Números divulgados no Informe Executivo de Energias Renováveis de maio, pela Secretaria de Desenvolvimento Econômico (SDE), na abertura da Bahia Farm Show, nesta terça-feira (28), revelam que a Bahia, sozinha, é responsável por 26% da capacidade instalada de energia eólica do país. O dado ajuda a entender porque o estado assumiu o protagonismo nacional nos últimos 10 anos, no seguimento de renováveis.

“Na última década, a Bahia organizou um parque industrial voltado para produção de equipamentos, consolidando esta terra como principal polo nacional na fabricação de componentes e criando empregos qualificados para as indústrias. Além disso, implantou parques pelo sertão, onde se localiza grande parte do potencial do estado, levando desenvolvimento econômico ao interior, com arredamento de terras, movimentação econômica e compatibilização com a geração de energia limpa”, afirma João Leão, vice-governador e secretário de Desenvolvimento Econômico do Estado.
Só no setor Eólico, o estado tem 156 parques em operação (3.927 MW), com R$ 15,1 bilhões já investidos e mais de 58 mil empregos gerados. A Bahia tem ainda 38 parques em construção (562 MW) e 47 em construção não iniciada (962 MW), onde estão previstos investimentos de R$ 6,9 bilhões e geração de 22,8 mil empregos diretos e indiretos.
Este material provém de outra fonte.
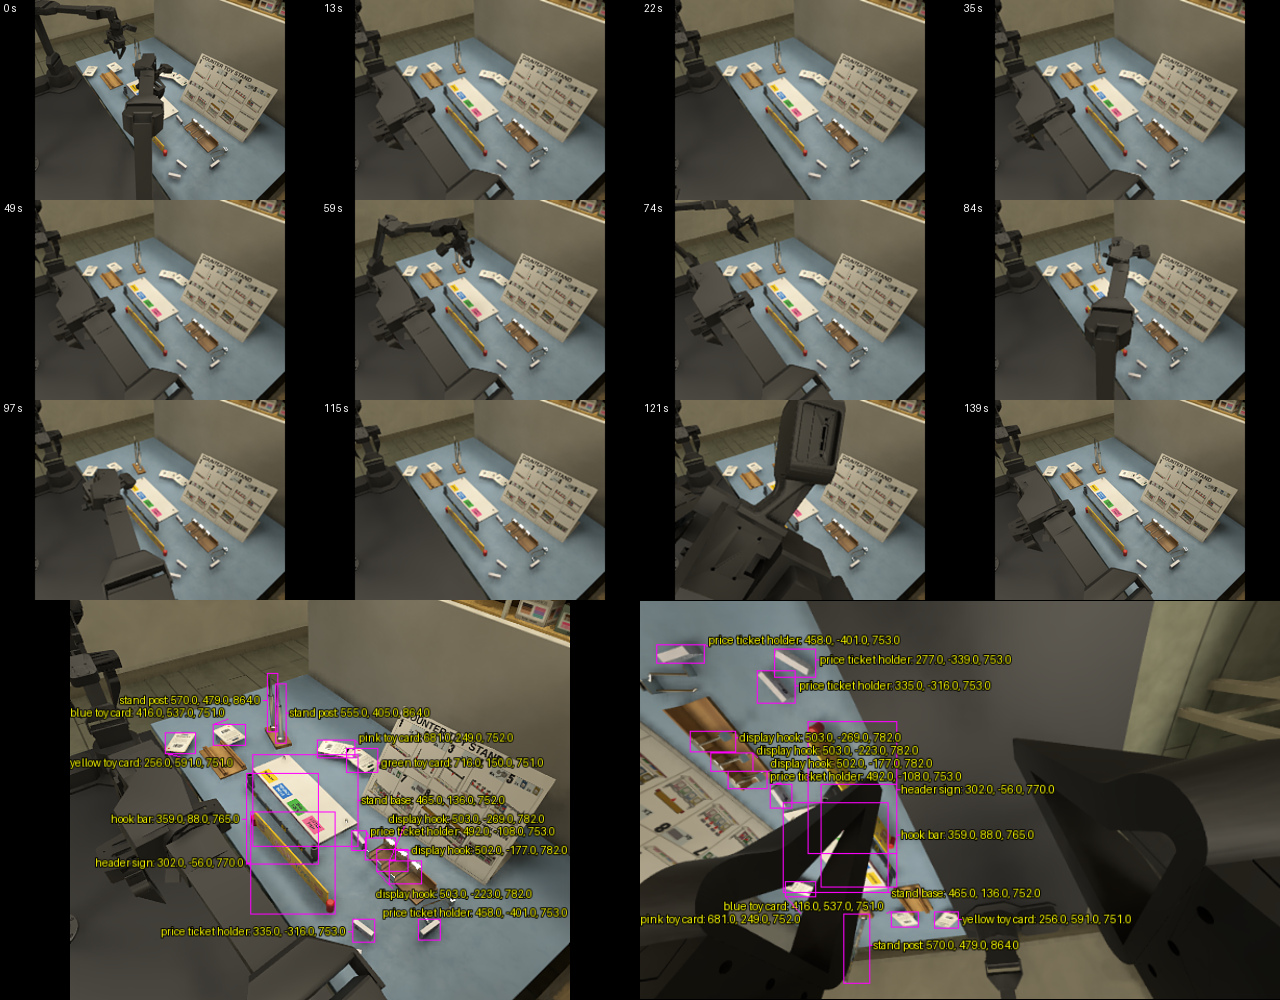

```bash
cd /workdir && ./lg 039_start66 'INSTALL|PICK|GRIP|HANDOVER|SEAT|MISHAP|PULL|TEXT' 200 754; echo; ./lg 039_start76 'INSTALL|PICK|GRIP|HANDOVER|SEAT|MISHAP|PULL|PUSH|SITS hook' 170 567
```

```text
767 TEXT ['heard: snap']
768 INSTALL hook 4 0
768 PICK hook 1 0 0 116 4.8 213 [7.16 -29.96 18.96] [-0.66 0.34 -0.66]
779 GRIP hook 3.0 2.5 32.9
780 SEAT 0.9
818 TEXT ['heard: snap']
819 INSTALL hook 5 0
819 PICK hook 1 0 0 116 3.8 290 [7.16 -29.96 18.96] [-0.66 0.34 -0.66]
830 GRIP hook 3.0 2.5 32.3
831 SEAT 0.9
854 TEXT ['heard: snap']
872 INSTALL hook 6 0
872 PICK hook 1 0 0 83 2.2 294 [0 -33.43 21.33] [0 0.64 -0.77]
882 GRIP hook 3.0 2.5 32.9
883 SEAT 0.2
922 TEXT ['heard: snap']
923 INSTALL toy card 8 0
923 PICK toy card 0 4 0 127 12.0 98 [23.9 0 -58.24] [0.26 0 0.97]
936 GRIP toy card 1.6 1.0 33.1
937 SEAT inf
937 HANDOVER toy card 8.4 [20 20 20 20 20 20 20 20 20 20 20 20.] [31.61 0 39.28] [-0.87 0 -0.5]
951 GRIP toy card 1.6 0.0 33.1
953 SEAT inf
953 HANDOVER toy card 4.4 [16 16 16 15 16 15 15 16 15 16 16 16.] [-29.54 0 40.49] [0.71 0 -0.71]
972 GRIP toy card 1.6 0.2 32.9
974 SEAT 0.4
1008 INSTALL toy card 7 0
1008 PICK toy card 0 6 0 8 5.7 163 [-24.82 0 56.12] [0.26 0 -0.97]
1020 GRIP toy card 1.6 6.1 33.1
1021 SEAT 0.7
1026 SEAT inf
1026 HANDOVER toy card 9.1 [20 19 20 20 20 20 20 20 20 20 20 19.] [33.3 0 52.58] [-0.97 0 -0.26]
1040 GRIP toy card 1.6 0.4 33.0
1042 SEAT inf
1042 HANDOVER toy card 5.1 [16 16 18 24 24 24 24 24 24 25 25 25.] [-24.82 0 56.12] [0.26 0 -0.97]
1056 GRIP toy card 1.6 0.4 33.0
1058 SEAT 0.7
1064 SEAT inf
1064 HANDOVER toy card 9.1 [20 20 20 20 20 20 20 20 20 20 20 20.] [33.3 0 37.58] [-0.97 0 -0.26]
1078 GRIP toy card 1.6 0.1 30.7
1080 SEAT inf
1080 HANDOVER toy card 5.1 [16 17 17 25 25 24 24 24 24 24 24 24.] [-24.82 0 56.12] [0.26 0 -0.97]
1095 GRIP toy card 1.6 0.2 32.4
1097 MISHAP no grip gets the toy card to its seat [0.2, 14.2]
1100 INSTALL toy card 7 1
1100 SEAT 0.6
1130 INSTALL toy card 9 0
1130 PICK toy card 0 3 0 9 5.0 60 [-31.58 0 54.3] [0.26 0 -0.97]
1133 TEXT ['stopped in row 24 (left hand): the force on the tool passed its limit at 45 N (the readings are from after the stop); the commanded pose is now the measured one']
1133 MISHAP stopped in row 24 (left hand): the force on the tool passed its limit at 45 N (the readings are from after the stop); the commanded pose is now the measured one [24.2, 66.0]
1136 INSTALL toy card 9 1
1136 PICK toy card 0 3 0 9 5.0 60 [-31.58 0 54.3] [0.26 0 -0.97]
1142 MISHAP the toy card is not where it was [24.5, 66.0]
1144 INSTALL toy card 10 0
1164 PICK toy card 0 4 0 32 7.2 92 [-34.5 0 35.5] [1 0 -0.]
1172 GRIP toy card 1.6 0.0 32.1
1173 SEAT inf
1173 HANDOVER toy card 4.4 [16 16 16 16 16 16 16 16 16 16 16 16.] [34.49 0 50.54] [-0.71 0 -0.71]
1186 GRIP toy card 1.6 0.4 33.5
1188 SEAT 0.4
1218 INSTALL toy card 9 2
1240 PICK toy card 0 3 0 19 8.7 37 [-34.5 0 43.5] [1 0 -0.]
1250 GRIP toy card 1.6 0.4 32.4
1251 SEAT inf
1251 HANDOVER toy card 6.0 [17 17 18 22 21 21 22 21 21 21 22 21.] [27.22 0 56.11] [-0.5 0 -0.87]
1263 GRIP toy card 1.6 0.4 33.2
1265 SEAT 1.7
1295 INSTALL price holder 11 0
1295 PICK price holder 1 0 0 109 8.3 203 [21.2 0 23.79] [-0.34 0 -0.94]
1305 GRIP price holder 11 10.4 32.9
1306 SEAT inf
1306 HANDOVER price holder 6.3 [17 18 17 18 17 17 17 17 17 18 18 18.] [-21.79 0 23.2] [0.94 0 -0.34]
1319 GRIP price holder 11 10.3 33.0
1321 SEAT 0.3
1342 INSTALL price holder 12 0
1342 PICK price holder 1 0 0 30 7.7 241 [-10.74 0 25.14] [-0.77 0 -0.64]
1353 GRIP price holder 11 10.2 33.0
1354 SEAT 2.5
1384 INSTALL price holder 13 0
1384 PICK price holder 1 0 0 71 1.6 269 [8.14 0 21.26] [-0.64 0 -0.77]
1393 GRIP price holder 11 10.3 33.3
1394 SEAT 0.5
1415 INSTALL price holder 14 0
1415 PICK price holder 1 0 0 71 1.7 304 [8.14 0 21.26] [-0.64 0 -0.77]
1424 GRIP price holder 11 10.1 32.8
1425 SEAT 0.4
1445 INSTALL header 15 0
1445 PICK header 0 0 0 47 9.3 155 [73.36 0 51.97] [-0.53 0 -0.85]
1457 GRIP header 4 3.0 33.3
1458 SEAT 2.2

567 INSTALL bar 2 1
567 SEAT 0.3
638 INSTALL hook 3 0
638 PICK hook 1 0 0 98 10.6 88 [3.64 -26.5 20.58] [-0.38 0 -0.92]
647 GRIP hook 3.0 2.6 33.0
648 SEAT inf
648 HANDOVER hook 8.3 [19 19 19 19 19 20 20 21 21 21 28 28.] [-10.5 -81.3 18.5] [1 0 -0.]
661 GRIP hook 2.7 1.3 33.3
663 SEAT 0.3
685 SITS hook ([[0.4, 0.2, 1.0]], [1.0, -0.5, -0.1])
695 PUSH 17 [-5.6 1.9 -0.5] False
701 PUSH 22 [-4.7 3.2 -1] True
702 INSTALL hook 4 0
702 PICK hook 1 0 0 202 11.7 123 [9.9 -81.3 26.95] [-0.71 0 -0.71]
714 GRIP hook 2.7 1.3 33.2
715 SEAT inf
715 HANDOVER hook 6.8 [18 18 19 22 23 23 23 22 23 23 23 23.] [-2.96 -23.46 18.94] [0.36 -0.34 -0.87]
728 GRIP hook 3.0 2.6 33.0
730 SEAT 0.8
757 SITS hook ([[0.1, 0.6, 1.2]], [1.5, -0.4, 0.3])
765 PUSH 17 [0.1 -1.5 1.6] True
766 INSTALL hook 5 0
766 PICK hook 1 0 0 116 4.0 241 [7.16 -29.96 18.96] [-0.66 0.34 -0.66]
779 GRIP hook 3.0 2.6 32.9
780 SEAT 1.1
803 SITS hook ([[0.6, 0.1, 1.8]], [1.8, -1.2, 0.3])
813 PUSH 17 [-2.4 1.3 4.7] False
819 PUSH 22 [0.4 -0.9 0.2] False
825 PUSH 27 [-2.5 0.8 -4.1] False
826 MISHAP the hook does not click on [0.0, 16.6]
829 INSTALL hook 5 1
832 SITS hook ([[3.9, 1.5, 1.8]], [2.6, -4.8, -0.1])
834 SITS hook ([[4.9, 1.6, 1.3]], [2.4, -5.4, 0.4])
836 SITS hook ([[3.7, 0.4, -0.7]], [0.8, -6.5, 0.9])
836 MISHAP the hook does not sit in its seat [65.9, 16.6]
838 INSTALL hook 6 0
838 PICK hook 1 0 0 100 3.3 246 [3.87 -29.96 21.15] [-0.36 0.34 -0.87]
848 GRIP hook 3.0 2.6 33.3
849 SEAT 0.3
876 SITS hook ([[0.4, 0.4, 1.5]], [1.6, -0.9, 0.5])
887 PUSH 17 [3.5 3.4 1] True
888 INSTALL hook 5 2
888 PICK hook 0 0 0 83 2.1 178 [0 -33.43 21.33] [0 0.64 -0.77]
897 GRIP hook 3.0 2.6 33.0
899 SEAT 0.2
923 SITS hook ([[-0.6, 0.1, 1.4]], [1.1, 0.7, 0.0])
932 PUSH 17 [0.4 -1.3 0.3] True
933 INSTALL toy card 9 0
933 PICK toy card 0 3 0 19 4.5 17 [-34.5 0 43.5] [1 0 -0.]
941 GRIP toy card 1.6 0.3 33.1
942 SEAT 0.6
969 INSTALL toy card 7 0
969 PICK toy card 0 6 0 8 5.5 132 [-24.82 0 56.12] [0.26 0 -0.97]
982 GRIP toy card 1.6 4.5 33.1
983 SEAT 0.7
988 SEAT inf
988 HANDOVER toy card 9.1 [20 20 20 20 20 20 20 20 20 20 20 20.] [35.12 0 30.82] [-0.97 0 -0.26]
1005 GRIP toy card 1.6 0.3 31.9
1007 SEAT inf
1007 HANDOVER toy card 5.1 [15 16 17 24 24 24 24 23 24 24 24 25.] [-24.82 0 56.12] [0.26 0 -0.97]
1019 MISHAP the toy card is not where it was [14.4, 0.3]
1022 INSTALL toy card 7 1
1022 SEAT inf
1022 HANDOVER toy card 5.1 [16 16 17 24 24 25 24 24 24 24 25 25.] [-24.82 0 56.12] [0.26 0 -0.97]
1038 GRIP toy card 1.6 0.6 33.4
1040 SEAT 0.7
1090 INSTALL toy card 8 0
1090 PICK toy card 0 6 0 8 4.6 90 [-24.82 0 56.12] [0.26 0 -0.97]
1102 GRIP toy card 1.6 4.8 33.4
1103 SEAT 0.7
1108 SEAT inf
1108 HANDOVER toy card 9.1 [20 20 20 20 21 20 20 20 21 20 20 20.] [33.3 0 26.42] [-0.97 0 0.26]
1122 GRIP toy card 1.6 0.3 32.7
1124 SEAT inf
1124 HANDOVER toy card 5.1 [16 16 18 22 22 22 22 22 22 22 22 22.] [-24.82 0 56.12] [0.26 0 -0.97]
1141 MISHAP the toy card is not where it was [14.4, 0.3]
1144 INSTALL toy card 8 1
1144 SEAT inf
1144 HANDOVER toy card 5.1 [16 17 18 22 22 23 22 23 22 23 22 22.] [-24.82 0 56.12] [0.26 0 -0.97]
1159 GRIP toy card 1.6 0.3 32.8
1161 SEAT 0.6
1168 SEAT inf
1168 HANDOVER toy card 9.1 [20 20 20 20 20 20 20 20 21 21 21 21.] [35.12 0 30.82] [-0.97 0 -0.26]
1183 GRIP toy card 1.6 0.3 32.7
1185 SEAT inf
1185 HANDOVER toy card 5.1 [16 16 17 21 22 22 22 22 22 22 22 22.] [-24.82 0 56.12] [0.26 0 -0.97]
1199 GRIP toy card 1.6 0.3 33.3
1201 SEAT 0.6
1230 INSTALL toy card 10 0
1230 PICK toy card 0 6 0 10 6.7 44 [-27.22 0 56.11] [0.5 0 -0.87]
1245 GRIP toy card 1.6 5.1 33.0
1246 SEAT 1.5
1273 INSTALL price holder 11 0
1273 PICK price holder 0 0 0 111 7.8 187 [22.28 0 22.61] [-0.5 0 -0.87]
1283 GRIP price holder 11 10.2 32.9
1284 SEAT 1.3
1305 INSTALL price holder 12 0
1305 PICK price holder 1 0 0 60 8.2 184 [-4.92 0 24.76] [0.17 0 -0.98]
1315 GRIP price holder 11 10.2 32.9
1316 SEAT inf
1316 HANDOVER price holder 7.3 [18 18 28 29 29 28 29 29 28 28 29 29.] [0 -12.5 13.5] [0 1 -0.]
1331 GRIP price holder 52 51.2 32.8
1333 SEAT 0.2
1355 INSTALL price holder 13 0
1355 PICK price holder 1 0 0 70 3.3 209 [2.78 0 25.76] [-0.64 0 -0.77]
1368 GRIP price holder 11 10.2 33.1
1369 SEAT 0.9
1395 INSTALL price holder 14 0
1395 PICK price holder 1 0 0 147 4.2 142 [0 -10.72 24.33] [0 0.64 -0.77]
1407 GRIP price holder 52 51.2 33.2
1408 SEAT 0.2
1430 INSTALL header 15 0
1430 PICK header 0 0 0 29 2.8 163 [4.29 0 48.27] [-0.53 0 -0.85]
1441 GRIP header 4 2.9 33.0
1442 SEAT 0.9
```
São 24 municípios beneficiados pelos parques eólicos: Brotas de Macaúbas, Sobradinho, Guanambi, Igaporã, Caetité, Sento Sé, Morro do Chapéu, Cafarnaum, Pindaí, Campo Formoso, Gentio do Ouro, Bonito, Casa Nova, Mulungu do Morro, Brumado, Dom Basílio, Xique-Xique, Umburanas, Várzea Nova, Ourolândia, Riacho de Santana, Licínio de Almeida, Urandi e Souto Soares.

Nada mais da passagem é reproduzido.